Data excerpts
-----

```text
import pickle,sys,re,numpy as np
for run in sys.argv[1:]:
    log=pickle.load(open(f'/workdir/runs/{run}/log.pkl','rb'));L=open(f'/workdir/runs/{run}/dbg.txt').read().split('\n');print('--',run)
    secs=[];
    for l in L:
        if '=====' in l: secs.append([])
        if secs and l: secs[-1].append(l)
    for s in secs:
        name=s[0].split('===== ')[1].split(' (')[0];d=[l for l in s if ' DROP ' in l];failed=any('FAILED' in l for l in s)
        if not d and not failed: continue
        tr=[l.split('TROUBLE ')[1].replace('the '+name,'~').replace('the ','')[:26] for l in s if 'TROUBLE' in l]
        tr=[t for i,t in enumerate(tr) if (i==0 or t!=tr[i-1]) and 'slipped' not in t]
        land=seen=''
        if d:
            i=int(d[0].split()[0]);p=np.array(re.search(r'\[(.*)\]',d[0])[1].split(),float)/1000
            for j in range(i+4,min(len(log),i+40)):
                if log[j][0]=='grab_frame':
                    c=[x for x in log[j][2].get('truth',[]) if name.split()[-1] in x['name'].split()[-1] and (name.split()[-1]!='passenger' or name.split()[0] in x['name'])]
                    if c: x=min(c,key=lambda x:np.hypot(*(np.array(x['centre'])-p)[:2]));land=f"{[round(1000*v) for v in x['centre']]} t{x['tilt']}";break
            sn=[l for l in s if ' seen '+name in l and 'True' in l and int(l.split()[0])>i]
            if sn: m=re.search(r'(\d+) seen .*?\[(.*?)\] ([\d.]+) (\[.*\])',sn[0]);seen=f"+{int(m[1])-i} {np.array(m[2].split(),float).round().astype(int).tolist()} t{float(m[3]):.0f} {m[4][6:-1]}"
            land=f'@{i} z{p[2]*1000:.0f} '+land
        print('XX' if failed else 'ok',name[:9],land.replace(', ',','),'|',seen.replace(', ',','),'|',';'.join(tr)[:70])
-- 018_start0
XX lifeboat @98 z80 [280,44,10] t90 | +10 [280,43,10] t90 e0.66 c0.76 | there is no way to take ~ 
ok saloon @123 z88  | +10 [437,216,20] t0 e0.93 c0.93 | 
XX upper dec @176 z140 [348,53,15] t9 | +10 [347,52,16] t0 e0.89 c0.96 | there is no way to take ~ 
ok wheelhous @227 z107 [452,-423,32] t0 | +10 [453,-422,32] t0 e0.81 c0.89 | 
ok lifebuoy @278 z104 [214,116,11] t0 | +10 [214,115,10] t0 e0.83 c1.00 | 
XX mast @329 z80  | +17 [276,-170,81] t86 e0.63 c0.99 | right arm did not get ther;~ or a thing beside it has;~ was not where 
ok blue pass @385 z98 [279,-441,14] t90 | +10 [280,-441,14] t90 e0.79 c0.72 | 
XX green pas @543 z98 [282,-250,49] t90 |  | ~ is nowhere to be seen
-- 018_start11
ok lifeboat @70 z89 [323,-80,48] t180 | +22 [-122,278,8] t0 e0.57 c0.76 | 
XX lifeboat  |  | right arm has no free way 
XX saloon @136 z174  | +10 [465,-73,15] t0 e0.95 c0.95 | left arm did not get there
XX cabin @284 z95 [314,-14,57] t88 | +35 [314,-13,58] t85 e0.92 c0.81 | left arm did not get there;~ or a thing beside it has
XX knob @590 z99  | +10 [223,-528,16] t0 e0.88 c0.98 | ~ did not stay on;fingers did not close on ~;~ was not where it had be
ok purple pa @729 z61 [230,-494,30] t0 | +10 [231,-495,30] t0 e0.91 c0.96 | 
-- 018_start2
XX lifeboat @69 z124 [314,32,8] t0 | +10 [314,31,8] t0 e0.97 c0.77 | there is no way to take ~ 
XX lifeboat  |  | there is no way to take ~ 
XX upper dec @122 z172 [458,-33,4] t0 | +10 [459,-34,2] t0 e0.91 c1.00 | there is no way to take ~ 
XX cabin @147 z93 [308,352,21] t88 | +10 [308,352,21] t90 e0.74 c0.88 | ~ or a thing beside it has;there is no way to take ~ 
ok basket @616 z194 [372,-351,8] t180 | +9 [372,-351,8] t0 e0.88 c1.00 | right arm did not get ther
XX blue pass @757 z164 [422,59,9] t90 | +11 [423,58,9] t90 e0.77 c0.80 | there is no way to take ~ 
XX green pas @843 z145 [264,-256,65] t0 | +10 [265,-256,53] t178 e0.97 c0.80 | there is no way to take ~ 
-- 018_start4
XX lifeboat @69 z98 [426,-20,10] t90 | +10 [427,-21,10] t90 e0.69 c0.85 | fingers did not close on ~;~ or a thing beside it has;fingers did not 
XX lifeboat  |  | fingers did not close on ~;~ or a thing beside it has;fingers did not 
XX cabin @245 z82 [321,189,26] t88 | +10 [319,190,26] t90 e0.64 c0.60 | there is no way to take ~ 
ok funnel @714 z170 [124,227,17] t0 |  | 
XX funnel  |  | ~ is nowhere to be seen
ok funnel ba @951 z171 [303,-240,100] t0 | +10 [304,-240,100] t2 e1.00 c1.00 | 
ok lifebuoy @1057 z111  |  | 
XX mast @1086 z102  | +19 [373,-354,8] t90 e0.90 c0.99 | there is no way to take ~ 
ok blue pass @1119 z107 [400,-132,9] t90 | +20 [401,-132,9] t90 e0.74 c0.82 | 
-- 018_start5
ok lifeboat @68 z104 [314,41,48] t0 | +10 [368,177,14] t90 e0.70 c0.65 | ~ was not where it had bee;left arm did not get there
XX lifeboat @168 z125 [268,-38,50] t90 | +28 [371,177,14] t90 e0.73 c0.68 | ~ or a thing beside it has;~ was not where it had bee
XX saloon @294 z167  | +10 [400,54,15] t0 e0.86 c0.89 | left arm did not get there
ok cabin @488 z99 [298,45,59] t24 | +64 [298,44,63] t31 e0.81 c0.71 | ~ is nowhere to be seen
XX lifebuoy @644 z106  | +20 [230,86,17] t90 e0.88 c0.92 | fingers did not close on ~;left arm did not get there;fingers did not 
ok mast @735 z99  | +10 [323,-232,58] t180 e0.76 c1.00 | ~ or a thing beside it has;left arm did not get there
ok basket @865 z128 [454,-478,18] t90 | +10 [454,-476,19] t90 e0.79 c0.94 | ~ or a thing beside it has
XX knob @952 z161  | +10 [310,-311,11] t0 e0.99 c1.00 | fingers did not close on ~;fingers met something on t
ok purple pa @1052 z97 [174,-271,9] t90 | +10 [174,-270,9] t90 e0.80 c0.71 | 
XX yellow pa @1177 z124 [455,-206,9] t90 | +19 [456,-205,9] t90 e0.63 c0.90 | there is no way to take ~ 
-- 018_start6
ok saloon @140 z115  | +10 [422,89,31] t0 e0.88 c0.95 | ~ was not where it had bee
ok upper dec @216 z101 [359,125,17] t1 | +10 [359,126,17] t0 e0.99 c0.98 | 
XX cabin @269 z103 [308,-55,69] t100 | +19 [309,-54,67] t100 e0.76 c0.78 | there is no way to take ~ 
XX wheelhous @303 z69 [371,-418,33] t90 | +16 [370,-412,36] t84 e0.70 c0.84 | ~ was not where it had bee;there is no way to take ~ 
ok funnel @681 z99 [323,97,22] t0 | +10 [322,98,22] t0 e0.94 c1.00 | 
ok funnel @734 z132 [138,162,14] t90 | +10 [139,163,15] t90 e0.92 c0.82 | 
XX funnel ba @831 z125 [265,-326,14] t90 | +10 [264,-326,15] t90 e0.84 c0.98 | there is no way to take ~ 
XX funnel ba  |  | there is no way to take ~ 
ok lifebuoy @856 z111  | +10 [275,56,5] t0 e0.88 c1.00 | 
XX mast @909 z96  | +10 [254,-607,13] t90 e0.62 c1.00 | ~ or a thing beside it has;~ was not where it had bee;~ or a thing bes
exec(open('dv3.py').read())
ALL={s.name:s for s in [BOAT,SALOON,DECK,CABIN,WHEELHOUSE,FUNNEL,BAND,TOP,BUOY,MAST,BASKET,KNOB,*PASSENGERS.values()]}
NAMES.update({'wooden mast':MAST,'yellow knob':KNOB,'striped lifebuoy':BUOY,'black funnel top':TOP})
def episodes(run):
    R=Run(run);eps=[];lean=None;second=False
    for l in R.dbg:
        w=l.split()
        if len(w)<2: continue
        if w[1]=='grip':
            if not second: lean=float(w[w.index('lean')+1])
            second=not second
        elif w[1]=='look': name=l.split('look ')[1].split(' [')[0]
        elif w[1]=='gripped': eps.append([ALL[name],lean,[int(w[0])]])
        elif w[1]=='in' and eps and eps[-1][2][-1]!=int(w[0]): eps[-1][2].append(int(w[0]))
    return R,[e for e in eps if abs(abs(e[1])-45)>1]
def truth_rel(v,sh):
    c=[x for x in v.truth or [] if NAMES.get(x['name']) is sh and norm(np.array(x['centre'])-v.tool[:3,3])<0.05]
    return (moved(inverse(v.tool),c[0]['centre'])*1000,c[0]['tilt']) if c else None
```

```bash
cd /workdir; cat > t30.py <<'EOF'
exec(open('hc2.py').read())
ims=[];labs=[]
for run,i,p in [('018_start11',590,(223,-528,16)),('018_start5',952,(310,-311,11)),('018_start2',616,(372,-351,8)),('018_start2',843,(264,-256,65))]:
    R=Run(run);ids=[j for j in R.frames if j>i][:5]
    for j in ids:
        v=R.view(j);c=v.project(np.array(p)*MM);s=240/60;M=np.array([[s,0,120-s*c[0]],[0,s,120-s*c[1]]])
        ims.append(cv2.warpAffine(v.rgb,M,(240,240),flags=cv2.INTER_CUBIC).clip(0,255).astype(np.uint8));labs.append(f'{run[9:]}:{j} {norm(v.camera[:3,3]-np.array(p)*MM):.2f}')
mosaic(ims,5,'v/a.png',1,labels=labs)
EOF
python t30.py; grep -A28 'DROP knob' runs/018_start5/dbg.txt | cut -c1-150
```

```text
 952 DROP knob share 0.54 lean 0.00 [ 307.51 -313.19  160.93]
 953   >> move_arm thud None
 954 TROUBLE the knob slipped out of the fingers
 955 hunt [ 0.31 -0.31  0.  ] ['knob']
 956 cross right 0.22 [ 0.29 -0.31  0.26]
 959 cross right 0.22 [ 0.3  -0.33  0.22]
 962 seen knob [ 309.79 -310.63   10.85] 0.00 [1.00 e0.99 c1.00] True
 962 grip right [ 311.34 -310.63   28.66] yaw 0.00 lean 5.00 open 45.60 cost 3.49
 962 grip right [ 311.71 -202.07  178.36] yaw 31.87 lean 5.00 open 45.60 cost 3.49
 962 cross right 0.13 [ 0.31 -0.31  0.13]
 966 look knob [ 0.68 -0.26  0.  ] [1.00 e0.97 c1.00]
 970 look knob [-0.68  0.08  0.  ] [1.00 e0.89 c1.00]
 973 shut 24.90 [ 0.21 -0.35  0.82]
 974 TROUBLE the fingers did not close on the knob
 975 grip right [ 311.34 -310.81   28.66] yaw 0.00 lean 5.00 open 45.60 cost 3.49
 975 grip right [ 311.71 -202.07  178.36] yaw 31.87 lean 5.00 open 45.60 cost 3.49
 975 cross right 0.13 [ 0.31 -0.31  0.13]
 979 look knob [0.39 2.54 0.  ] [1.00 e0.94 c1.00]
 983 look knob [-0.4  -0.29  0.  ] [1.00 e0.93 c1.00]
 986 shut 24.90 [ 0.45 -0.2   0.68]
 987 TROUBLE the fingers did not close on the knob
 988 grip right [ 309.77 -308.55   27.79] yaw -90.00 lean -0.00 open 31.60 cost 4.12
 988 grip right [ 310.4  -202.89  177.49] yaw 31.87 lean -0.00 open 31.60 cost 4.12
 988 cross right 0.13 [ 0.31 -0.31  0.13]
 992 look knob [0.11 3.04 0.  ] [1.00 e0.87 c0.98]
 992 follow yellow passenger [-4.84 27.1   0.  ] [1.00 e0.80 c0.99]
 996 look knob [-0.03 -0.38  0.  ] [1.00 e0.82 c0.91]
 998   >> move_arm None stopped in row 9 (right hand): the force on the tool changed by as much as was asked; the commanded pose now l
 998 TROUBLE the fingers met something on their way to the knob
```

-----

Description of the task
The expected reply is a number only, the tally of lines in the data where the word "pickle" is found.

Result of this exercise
2